Усачёв схватился за аппарат внутренней связи:
– Товарищ майор, тревога.
– Что случилось?
– Кажется, нападение на КПП.
– Что значит «кажется»?
– Информация не проверена, но…
– Открывай оружейную комнату, Никита, – распорядился решительный Громов. – Весь личный состав снять с дежурств, на выдачу оружия посадишь дежурного по роте. Сам возьми ребят посмышлёнее и проверь, что творится у КПП. В заваруху не суйтесь – туда и обратно, понял?
– Понял, товарищ майор!
– Действуй.
Во всех помещениях воинской части 461-13"бис": в «бочках-диогенах» жилого городка, на «вышке», в ангарах, в ремонтных мастерских, в лаборатории гироскопов и в лаборатории кислородного оборудования, в капонирах – везде, где находились или могли находиться военнослужащие, зазвучали пронзительно и нервно сирены оповещения. В «дежурке» под КДП забили колокола громкого боя, и через динамик громкой связи ответственный за выпуск дежурной пары объявил:
– Готовность номер один! Готовность номер один!
Лукашевич отшвырнул газету и, обгоняя Беленкова, устремился к выходу.

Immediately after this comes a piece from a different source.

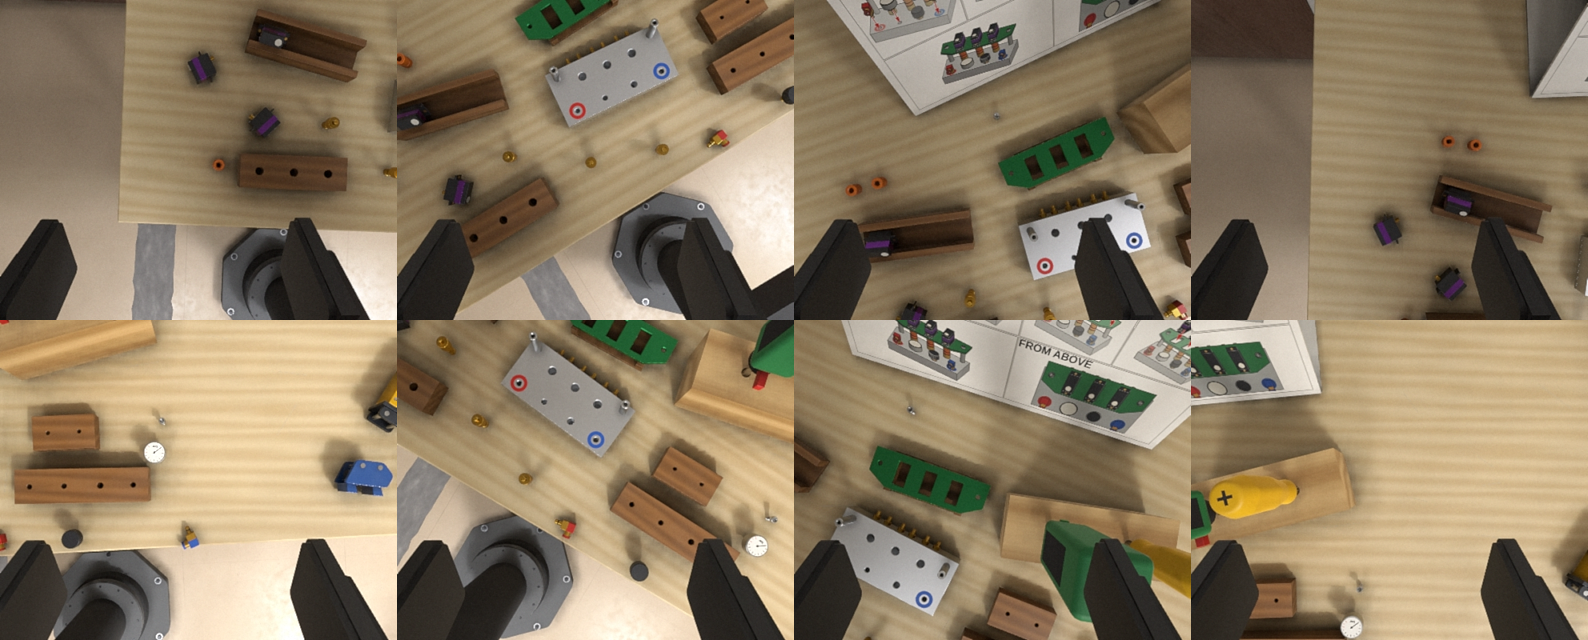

Через три минуты он уже сидел за штурвалом «МиГа», стоящего на дежурной стоянке. Включил рацию и запросил у КДП разрешение на запуск.
– Двести тридцать второму ждать, – ответили ему.
Капитан-инженер Никита Усачёв не мог до конца поверить в серьёзность доведённой до него информации. Он так привык к спокойно-размеренной жизни в части 461-13"бис", к личной безопасности, которую, без сомнения, предоставляет служба в удалённом от центров цивилизации воинском подразделении в мирное время, что даже мысль, будто здесь может случиться самая настоящая тревога с выдачей оружия личному составу, с занятием круговой обороны, со стрельбой и прочими «удовольствиями», представлялась ему абсурдной.
«Или дежурный по КПП чего-то напутал, – думал Усачёв, – и сейчас недоразумение разрешится, или это учебная тревога, спланированная Громовым».
Поверил Никита, только когда в офицерскую комнату ворвался Митя Фатюхин – мокрый и грязный, пахнущий мочой и с круглыми, как два блюдца, глазами.
– Там!.. Там!.. Там Женю убивают!.. – выкрикнул он с порога.
Усачёву сделалось нехорошо: прежде всего он был инженером, а уже потом – капитаном военно-воздушных сил.
– Кто убивает? – спросил он глупо.
Фатюхин опустился без сил на стул.
– Я не знаю, – сказал он сдавленно и вдруг разрыдался.
Целую минуту Усачёв пребывал в состоянии ступора. С того момента, как будущий капитан принял решение стать кадровым офицером, ему бесчисленное количество раз приходилось подниматься по тревоге или самому поднимать, но никогда за эти годы к нему в кабинет не врывался мокрый и плачущий боец со страшной новостью, что кого-то прямо сейчас по-настоящему, взаправду убивают.